Why most businesses can afford to build a web app, but not the conversational one with the same functionalities? This simple question motivated us to take on the challenge of democratizing conversational user experiences.
Before OpenCUI, we've been working in the field of conversational user experience for almost seven years, from voice assistants to chatbot development platforms. We have gained valuable insights into conversational interface development:
1. Voice-powered virtual assistants are very limited in helping people
In 2017, we built an intelligent skill search engine based voice assistant, which has complete experience of understanding and execution. And launched it on LeTV phones, Lenovo phones, Gome phones as their native system voice app. After launching, we got robust performance, with over 0.5 million daily queries and 2.5 million weekly active users.
We also provided a most efficient skill extension model, in which users/developers can teach the skill by demonstrating it to the assistant and publish this skill on our skill platform, so that all users can use this published skill and further check the usefulness of the skill.
In the beginning, we thought it was a light model with easy operation, because:
1. Apps can connect to the assistant automatically so that developers don’t need to know APIs of every APP.
2. Developers don’t need to spend lots of time and energy to negotiate integration with third party APPs.
3. Efficient and various ways to generate skills to help product skills grow exponentially.
But it backfired. There is a limit to what we can do and how much we can help. Apps always change too much and too fast in China, and different users often use different versions of the same app, that allows the same skill to be derived into many different versions unconsciously. So it is impossible to cover everything from the interface level. But from the API level, app developers will not expose that too much.
Since user interface is largely business logic dependent, business logic can and will vary from business to business, instead of building entire conversational apps for businesses, we aim to provide conversational interface building tools that empower business developers to build conversational experience themselves. Therefore, we decided to open up our skill platform that we used internally to extend mobile app skills and allow developers to use it to provide more possibilities.
2. Conversation driven approaches platform can not work well with business
As the skill platform was used to extend app skills in the past, its design was initially based on conversation. So we quickly found out that business logic is typically described as processes, full control of each step a user takes is possible in graphical user interfaces but not in conversational interaction.
User's expression is random and diverse, and they will not follow the established route.
For conversational user interface, users can express anything anytime. This is advantageous for users, since now there is no learning curve for them to acquire services, as they can dictate what service to get directly. What is more, during conversations, a user might switch topics without providing all the information needed. Chatbot should use conversational history to automatically complete these user utterances, and and figure out what they want. Without some sort of factorization, the possible conversational paths needed by flow based modeling approach grows exponentially with complexity. Thus flow based approach to define conversational interaction becomes prohibitively costly.

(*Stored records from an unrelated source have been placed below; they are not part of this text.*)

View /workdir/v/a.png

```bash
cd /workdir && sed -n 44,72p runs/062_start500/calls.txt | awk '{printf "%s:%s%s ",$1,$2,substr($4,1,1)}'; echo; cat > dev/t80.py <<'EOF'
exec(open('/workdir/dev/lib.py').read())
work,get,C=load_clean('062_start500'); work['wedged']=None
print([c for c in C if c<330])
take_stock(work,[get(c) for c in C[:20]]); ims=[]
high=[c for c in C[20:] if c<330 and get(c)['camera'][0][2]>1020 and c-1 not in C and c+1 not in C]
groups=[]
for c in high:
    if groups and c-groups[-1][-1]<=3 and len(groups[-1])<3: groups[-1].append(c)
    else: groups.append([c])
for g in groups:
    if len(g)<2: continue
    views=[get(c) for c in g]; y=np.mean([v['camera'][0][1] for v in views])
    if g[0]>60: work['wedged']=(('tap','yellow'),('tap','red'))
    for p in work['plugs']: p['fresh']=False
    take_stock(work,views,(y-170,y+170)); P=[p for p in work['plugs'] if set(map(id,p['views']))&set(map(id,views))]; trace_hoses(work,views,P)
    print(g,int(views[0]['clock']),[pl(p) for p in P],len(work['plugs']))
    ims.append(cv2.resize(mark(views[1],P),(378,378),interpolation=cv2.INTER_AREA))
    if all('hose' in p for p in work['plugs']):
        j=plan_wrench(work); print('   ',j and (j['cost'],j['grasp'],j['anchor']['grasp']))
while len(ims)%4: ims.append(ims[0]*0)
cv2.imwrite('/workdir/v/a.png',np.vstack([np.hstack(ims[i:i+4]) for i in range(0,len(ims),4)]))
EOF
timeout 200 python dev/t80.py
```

Need expensive expertise in machine learning and natural language understanding
Understanding human language is hard as the different texts can mean the same and also the meaning of the same can change by contexts. This is one of the key complications of building conversational user interface. The popular approach relies on standard ML/NLU tasks like text classification and named entity recognition. While these standard tasks are well studied, applying them to new business use cases requires serious customization, which typically call for expensive expertise in ML/NLU. Therefore, it is not easy for regular dev team to customize for any use cases. In fact, accuracy is not the most important metric when it comes to dialog understanding. To deploy a chatbot into production, everything needs to be hot fixable by the operation team.
In conclusion, if a solution takes too long, costs too much, then it is not a commercially viable solution.
3. Conversational interface development should start from service
Services are the reason that businesses build chatbot. Without first fully deciding on what services are provided, it is impossible to design this user interface part as there is no focus. Instead of focusing on the conversations, conversational interaction development should be driven by service, where actual business logic is implemented, usually accessible via API calls, and provided by backend team.
API Schema provides natural boundary for both design and implementation. Given the set of APIs, it should be immediately clear whether given conversation is relevant or not.
API schema typically is a result of careful deliberation between the product owner and software architect, so it is usually normalized to be minimal and orthogonal. This means the similar functionalities are generally serviced by the same APIs, so there is no need to create the equivalency between user intention at language level, as all we have to do it mapping language toward the APIs.
Schema concisely describes services. With schema decided, teams with different responsibilities design and build upon that independently, without worrying about how other parts are handled.